В. В. Капнист, Д. Г. Левицкий

— Рад, душевно рад, Василий Васильевич, что минутку для старого друга нашел. Боялся, уедешь, не попрощавшись.

— Как можно, да еще после такой обиды, что Академия Художества тебе нанесла. Подумать только — от руководства классом живописи портретной отстранить, из штата уволить и все за что! По моим мыслям, так за одну только «Екатерину-Законодательницу», не иначе.

— Так полагаешь? А ведь стихи державинские куда как по душе государыне пришлись. Много Гаврилу Романовича хвалила, обещала судьбу его устроить, лишь бы дальше писать продолжал.

— Вот-вот, друже, стихи — одно, картина — другое.

— В чем другое?

— От глаза к сердцу путь короче, а у тебя государыня представлена, как монархию просвещенную Вольтер и Дидро начертали.

— О том и старался.

— Видишь, сам признаешь. Только больше ни Вольтер, ни Дидро, ни мысли их здесь не нужны.

— Разве?

— Как иначе, друже? Я сам в представлении потемкинском, что для императрицы на пути в Тавриду князь разыграл, участие разом со многими другими принимал. Все фокусы как делались собственными глазами лицезрел. На то и Киевский предводитель дворянства — куда денешься, служба такая.

— И учеников академических, что декорации бесчисленные писали, видел?

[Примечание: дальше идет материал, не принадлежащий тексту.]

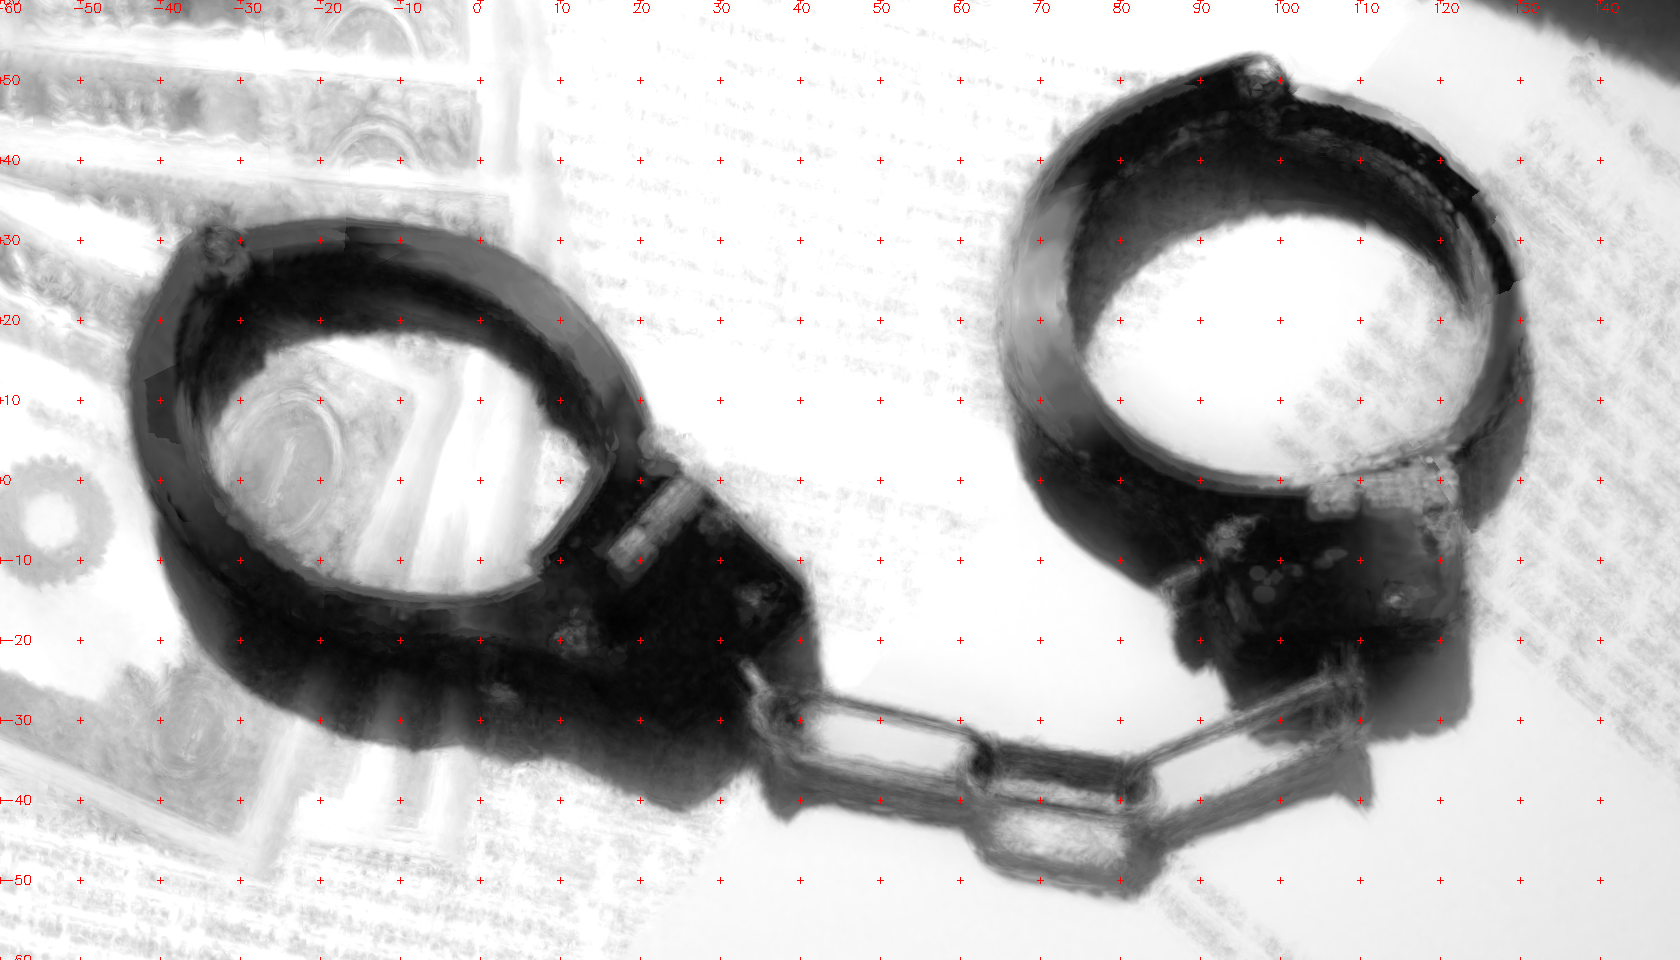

— Да оставь, друже, в декорациях ли дело! Ты бы на скот дохлый поглядел, на людей до смерти заморенных. Ведь каждому своя корова дорога, второго вола тоже не купишь — полжизни работать придется. А скот-то по-над Доном подряд у всех отбирали да к Днепру гнали, чтобы благополучие пейзанское наглядно представить. Как возвращать да сохранить, никто не думал. Бабы десятки верст за кормилицами своими с ведрами бежали, слезами умывались. Иных буренок молоком вместо воды поили: подоят — тут же и напоят. Воды-то неоткуда взять. Хлебом всю степь ковыльную пахали да засевали, а зерно как у крестьян для того отбирали, подумал? А ты — писанные декорации, академисты-художники!

— Так это Потемкин — его дела.

— Потемкин? А у государыни ни советчиков, ни соглядатаев, ни собственных глаз? В степи голой богатство такое, поди, не захочешь, да подумаешь: откуда бы ему взяться. Парки из срубленных дубов на обратном пути государыни уже попривяли, так их свежесрубленными березками заменили — авось, в нужный день постоят, ехце не увянут. И того тоже не заметила? Как обо всем этом Фернейскому патриарху рассказать? Какими словами мудреца старого заговорить?

— И никто государыне слова не сказал? Глаз не открыл?

— Меня что ли, друже, в виду имеешь? Так меня и близко к государыне никто бы не подпустил. Все больше в толпе, вместе со всеми, поклоны отбивал, аж в глазах темнело.

— Николай Александрович, сам сказывал, удостоился чести в поезду царицыном быть.

— Львов — другое дело. У Николая Александровича свой интерес. Сам подумай, государыня ему собственноручно передала записку свою о соборе в Могилеве — в память встречи с австрийским императором. Между прочим, лучше будет, коли от меня узнаешь: все работы живописные Львов не тебе, местному художнику заказал — Боровиковскому. Сюда пригласил поселиться в своем доме.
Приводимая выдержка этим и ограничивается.